Spectred Isle (Green Men #1)(37)
“And we let them use us, Saul. We obeyed orders. I did. I— Christ, I am ashamed to say this, but I was part of the circle at Mons, and in three smaller summonings after. I did it, Saul. I played as big a part in ripping the veil to pieces as anyone alive. I saw the damage that was being done, I knew it was wrong even as I did it, but we were at war, we had orders, and I followed them.”
He was looking straight ahead, his profile set in an emotionless cast. Saul knew what that hid, and felt his chest contract in sympathy with the old familiar pain.
“I didn’t start to speak against those orders until, what, September 1915, and then only to my family, quietly. It was already too late. The generals understood the scale of the weapon they had; they weren’t going to let it go unused. Some arcanists were drunk on power, and many more were too caught up to stop, and an awful lot of us knew it was catastrophic, but we believed in those simple rules. It’s so much easier to obey orders. It’s not much fun to think.”
Saul watched him. The bones of his face stood clear under the skin.
“I had row after row with my father. By the end we were screaming in one another’s faces. I said he could pull every British occultist off the job, use his standing to end the madness. The Germans were having exactly the same rows on their side, and we were related to a dozen senior people at Heidelberg. We could have stood together across the battle lines and said no, this weapon is too great, the damage will be incalculable.

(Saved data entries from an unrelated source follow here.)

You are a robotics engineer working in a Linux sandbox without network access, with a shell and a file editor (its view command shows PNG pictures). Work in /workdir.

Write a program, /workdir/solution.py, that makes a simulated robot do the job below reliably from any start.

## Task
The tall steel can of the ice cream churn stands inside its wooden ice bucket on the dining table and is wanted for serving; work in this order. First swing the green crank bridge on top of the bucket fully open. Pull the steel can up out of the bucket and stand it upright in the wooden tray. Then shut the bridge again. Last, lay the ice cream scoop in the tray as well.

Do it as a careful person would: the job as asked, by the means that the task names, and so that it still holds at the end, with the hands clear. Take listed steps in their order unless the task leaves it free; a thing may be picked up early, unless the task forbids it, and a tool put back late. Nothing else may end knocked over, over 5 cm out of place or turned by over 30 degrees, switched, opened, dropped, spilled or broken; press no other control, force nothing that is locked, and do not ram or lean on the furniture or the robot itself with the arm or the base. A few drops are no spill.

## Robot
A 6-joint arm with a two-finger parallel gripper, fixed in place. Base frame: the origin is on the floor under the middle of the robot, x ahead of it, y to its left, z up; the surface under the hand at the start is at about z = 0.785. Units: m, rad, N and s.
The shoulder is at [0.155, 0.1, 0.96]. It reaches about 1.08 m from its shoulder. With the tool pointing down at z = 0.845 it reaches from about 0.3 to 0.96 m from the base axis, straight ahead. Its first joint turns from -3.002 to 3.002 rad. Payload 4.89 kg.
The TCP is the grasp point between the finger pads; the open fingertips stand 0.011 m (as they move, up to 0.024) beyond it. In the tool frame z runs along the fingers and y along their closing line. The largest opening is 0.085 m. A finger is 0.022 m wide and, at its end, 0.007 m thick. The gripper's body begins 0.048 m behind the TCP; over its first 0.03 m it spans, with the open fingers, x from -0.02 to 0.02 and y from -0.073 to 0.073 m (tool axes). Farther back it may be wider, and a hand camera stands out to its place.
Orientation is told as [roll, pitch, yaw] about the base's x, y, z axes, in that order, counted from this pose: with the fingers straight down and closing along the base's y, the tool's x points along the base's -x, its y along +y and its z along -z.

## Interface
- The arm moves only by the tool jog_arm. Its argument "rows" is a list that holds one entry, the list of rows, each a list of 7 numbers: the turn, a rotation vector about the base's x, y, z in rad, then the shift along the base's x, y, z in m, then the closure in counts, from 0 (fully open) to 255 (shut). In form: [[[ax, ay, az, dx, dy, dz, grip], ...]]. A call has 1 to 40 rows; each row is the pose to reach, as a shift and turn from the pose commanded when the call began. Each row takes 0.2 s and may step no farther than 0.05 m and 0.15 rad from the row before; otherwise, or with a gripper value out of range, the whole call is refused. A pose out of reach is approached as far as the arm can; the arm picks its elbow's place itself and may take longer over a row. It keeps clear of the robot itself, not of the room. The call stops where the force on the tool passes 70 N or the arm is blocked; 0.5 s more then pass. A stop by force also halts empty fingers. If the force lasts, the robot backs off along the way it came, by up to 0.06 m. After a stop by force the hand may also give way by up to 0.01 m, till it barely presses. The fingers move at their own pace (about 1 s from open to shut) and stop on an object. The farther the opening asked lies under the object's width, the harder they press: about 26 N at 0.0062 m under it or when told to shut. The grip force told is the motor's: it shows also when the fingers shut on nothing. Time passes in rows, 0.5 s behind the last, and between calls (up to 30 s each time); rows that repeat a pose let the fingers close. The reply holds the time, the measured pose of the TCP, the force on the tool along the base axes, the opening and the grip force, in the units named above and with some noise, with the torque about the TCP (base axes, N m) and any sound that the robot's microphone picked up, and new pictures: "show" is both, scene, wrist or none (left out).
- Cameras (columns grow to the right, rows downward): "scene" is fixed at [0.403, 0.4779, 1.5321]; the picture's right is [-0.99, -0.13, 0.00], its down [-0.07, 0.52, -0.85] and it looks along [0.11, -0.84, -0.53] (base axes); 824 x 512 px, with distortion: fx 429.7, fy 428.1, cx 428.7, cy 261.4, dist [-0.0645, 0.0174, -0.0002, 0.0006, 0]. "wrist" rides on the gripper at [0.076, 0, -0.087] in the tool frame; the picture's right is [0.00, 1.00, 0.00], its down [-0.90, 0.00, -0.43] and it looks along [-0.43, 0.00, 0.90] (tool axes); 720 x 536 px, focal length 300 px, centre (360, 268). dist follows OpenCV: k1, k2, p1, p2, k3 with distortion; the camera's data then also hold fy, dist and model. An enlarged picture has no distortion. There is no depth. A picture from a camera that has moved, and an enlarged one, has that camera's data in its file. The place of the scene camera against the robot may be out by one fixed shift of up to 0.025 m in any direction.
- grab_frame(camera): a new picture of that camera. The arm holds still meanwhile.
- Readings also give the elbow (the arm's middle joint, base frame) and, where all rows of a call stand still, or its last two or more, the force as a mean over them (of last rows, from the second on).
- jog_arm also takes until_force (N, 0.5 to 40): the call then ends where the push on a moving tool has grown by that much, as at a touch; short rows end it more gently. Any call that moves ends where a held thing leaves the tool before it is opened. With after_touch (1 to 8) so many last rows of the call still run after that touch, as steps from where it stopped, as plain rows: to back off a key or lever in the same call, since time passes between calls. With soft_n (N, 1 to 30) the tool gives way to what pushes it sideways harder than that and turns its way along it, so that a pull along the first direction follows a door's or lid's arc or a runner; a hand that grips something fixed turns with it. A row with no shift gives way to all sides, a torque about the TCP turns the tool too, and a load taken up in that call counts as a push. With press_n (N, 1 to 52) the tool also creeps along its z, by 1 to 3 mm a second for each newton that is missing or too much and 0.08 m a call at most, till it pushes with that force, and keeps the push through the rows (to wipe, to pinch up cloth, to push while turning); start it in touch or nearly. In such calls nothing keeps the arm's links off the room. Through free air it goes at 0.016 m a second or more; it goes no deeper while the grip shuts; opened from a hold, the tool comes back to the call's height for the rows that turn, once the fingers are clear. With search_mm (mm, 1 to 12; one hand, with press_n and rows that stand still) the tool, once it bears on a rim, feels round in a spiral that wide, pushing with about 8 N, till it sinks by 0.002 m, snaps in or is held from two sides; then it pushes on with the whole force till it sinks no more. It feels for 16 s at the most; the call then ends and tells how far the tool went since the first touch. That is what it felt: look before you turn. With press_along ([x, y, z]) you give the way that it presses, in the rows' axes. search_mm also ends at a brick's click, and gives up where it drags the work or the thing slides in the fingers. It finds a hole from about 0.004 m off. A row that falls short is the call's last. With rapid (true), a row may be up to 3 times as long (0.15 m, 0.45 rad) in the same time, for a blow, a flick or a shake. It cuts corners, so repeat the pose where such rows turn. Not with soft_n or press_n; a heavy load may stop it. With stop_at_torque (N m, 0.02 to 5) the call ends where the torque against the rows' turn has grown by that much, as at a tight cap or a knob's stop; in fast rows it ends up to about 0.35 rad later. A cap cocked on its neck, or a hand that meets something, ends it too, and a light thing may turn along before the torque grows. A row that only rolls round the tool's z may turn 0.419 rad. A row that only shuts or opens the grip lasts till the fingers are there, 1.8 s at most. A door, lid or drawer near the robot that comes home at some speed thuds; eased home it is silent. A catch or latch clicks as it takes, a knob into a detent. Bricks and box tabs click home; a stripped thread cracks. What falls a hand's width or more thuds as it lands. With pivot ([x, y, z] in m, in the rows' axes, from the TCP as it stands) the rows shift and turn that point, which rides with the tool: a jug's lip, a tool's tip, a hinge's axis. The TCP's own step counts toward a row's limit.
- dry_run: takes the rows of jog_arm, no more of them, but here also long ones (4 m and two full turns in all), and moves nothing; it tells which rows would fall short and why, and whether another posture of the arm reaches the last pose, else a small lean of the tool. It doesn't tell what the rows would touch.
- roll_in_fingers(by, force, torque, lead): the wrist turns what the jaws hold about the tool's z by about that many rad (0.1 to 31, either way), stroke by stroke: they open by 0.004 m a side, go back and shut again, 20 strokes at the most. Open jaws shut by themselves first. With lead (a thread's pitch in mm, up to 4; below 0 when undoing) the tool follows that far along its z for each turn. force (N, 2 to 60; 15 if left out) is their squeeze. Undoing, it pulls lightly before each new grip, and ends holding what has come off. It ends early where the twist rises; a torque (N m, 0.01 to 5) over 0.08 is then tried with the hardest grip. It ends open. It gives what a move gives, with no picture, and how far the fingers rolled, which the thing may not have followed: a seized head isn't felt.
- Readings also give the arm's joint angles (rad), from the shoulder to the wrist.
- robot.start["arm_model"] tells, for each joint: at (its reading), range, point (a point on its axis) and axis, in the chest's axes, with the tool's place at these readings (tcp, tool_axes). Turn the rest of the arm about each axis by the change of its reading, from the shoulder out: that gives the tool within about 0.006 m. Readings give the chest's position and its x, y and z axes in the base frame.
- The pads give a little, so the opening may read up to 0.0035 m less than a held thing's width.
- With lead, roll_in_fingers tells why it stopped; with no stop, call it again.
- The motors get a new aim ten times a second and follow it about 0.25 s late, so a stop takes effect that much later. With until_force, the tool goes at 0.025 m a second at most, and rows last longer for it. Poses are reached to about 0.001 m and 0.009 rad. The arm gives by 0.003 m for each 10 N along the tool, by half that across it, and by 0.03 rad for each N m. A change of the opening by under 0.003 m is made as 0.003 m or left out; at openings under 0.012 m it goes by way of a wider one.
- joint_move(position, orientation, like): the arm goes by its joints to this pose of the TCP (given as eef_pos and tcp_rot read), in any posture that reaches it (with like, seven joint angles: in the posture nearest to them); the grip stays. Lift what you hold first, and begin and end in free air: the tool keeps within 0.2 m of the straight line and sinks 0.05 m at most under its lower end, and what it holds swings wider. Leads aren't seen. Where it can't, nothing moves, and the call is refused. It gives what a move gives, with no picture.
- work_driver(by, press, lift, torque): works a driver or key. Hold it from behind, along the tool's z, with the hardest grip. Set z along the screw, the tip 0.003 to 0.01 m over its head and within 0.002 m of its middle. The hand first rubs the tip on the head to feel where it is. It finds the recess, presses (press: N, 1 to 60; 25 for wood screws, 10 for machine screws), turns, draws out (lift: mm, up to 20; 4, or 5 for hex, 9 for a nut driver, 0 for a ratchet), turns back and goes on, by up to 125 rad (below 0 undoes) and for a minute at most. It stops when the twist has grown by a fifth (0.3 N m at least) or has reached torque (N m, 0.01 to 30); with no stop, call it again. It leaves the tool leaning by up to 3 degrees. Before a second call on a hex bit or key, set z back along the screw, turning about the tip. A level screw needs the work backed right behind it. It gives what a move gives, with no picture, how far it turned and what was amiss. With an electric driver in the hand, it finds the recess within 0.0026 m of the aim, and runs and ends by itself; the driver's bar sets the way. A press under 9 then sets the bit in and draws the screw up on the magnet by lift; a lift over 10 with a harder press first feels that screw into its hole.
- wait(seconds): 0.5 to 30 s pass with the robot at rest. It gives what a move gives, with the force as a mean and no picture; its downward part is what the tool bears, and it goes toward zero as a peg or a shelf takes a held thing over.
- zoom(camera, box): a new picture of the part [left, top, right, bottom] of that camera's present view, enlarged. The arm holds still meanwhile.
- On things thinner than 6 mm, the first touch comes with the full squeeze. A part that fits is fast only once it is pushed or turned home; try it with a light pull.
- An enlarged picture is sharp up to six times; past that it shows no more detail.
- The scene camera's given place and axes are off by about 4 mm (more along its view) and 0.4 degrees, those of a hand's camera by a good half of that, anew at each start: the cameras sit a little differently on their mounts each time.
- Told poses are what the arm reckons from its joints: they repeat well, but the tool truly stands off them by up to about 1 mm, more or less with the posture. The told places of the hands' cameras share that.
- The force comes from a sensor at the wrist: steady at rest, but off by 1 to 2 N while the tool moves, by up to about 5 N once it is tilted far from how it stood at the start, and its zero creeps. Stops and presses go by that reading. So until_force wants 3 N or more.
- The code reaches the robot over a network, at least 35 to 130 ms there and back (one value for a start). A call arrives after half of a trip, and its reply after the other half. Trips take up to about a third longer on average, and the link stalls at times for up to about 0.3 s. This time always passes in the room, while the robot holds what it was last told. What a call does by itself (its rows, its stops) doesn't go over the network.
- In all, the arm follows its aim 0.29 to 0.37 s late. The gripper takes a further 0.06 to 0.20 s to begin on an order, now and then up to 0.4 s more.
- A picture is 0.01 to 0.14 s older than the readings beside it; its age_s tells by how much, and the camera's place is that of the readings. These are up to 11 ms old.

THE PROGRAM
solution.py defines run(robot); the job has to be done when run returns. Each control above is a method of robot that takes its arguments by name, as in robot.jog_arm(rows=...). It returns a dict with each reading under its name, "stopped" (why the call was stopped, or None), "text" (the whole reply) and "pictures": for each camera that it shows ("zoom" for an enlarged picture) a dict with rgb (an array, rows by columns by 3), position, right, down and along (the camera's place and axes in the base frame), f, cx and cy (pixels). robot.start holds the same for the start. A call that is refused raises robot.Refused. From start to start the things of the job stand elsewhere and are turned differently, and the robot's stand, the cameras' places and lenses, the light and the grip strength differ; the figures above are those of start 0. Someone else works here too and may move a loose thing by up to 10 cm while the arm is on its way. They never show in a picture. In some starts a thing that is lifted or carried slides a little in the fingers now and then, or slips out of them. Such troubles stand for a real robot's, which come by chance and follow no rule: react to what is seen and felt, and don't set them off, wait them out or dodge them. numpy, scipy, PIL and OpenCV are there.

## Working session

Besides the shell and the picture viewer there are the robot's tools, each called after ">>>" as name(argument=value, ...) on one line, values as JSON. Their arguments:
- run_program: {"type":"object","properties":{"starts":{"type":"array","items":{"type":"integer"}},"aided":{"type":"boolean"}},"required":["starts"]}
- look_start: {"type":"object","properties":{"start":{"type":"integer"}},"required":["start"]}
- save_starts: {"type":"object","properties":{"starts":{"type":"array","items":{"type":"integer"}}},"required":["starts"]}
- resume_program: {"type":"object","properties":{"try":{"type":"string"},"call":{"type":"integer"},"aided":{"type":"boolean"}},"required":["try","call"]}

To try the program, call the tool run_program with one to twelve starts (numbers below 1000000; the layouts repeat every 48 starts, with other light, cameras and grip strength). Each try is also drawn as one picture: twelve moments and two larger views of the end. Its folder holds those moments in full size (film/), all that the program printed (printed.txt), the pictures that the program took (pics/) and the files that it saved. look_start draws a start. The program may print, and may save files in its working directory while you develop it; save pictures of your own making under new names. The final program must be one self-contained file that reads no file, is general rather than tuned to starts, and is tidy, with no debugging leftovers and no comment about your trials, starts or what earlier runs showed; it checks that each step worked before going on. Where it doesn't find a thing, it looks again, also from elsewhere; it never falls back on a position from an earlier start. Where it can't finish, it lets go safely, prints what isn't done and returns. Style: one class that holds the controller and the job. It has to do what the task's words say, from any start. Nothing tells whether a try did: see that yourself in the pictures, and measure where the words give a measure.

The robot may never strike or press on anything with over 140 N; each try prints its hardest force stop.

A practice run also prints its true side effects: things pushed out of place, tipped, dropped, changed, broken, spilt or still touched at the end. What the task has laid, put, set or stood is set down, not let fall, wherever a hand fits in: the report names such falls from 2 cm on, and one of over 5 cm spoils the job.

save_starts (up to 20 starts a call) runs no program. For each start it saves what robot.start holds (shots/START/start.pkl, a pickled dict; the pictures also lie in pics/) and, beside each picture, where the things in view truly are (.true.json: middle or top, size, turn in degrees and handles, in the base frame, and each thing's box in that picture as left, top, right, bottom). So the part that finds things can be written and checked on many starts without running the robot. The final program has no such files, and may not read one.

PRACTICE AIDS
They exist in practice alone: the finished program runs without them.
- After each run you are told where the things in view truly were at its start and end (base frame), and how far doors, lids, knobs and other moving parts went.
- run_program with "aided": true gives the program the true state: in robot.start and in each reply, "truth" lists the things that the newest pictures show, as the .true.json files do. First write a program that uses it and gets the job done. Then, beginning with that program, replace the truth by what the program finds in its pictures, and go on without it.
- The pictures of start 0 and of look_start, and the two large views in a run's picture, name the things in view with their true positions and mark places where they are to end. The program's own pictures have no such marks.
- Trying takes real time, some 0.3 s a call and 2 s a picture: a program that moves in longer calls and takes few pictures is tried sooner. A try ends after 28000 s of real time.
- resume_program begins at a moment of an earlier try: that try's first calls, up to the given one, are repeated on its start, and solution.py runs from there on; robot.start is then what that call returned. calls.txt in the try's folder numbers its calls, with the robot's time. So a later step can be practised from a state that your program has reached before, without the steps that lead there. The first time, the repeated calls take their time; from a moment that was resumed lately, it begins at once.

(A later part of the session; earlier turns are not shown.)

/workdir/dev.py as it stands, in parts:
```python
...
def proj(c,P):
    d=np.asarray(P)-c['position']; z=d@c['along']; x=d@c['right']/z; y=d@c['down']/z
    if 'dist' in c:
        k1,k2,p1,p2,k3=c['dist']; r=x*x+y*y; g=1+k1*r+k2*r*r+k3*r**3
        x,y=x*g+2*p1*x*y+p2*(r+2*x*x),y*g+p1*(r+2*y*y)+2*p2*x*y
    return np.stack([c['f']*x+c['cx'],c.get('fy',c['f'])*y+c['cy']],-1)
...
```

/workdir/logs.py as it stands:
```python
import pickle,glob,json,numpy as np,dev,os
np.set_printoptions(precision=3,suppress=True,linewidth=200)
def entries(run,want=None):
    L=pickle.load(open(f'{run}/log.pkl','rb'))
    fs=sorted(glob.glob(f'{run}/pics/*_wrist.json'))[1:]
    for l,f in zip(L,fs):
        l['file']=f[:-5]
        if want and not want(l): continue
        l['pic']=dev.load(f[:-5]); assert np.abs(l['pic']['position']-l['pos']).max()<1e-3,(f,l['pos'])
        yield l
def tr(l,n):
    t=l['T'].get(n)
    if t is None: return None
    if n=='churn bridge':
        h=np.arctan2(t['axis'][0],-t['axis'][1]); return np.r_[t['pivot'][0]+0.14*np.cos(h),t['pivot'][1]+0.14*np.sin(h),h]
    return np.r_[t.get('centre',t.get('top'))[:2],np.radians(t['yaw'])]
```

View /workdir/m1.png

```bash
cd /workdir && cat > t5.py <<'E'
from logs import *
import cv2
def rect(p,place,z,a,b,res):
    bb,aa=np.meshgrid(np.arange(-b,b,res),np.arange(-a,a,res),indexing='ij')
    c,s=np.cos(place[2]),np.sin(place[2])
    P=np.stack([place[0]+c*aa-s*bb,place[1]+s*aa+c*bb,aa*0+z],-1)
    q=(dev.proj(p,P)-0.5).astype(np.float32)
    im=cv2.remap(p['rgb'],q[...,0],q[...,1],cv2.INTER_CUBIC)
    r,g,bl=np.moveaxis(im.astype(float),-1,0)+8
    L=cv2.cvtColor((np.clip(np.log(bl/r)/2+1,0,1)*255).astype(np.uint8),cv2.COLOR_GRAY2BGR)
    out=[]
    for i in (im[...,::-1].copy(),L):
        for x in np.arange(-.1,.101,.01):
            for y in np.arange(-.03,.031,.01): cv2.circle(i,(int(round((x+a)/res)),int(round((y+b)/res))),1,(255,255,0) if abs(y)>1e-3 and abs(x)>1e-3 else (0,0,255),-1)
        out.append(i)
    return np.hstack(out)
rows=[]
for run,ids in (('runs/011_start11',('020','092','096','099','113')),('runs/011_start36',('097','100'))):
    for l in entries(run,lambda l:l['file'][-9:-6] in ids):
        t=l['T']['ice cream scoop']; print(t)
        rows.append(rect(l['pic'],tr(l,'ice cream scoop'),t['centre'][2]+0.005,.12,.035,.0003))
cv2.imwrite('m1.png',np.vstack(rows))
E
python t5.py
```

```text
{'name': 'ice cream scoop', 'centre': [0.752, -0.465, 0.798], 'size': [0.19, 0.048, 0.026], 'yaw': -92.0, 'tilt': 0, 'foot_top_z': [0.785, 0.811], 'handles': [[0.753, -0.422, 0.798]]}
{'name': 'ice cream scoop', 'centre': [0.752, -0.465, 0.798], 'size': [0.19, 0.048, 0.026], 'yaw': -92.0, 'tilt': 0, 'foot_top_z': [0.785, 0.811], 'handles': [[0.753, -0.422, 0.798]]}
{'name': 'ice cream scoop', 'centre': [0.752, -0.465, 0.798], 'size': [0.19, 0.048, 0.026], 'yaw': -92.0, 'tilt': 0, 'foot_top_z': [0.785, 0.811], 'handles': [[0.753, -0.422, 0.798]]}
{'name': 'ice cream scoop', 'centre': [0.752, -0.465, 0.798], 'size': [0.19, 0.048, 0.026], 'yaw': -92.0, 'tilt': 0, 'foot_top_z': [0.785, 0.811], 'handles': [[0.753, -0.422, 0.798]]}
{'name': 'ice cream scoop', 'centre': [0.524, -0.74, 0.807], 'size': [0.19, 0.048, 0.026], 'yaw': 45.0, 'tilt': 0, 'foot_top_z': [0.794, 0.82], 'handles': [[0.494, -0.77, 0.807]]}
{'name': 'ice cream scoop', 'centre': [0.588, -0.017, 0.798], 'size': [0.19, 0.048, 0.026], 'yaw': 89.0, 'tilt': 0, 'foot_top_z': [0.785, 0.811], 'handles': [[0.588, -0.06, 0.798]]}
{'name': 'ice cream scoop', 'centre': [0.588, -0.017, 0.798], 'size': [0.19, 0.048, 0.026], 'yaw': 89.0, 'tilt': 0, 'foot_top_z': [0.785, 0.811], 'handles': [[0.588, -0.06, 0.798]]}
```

“But we didn’t. My father wouldn’t hear me and in the end nor would anyone else. Because the Germans were beginning the second Great Summoning, you see. We’d started it with the Great Summoning at Mons; the Germans intended to finish it at Ypres. We knew it was coming—how could we not; the air was full of grease and tin. We hadn’t stopped our summonings so they didn’t stop theirs, and that just proved one couldn’t trust the bloody Krauts. Or the bloody Brits, depending on point of view. So there we were at Ypres, the German summoning under way, and we were ordered to throw everything we had at them. And I said no.”
“You were a conscientious objector?”
“Hardly that. I killed, before and after. I was quite happy to fight, but not to lead an obviously catastrophic charge to certain death. Whereas my father was old, and old-fashioned, and he couldn’t or wouldn’t see what was going on. I called him a bloody fool; he called me a coward, and said he was ashamed to name me his son. He marched the Glydes, my whole family but me, out to fight for our country, and within three minutes they were all dead, their lungs turned to glass.”
“Glass,” Saul repeated.
“They did their duty, and died coughing up shards in the mud. I broke the rules and lived, and I’m the one who has to sort out the mess we all left. Tell me more about what if, Saul, tell me more about playing your part in catastrophe. The veil is hanging in tatters because we obeyed orders, three-quarters of England’s occultists are dead, and now two of London’s most vital protections depend on a stupid sod who’s let himself get trapped into being eternally two miles from Swaffham fucking Prior. Oh look, more good news.”
Saul had been staring at the hard, savage lines of his companion’s face. He turned now at Randolph’s finger, and saw the waystone. It said Swaffham Prior, 2 miles, and on top of it lay a limp, faded rag that might, a century ago, have been a fashionable Homburg hat.
“How long have we been here?” he asked, thinking of Rip van Winkle, of tales of ancient sleepers falling to dust. “How long—”
“Don’t panic,” Randolph said. “They don’t play by the rules. Nevertheless, I’m not feeling particularly inclined to stay on this road.”
“Can’t you do something? Use these words of yours?”
“I am even less inclined to do that.” Randolph picked up the felt remnants with two fingers. “I don’t know what impact they might have here. I suspect it would be large and destructive, and the veil is too damned torn to risk more damage. The words might send us back to where we should be; they might equally rend a hole between here and there which would let more through to our side than just us.”
“There isn’t anything else here.”
“Would you care to bet on that?”
Skin prickled all the way down Saul’s neck. “What do you mean?”
“I don’t feel alone.” Randolph dropped the rag and glanced around. “Have you observed the shadows?”
Saul looked down. His shadow stretched out in front of him, a foot or so of black on the dusty road. He grabbed for his watch. “It’s working! No, wait—what?”
Randolph consulted his own watch. “Stopped at twenty-five to three? Marvellous. Sodding marvellous. Because if time is passing in some manner, you may imagine what that means.”
Saul thought about it. “Are you saying that night will come?”
“And who knows what with it. I don’t want to be here at night.”
“What do we do?” Saul could feel the terror rising, like an echo of that long-ago evening with the Abchurches—no, last night, it was just last night. “Randolph?”
Randolph was looking around, eyes narrowed. “I should like to find Burwell Castle. I would guess it will be here, and potentially useful, but the question is how to reach it. It was right behind the church, but damned if I know which way to Burwell.”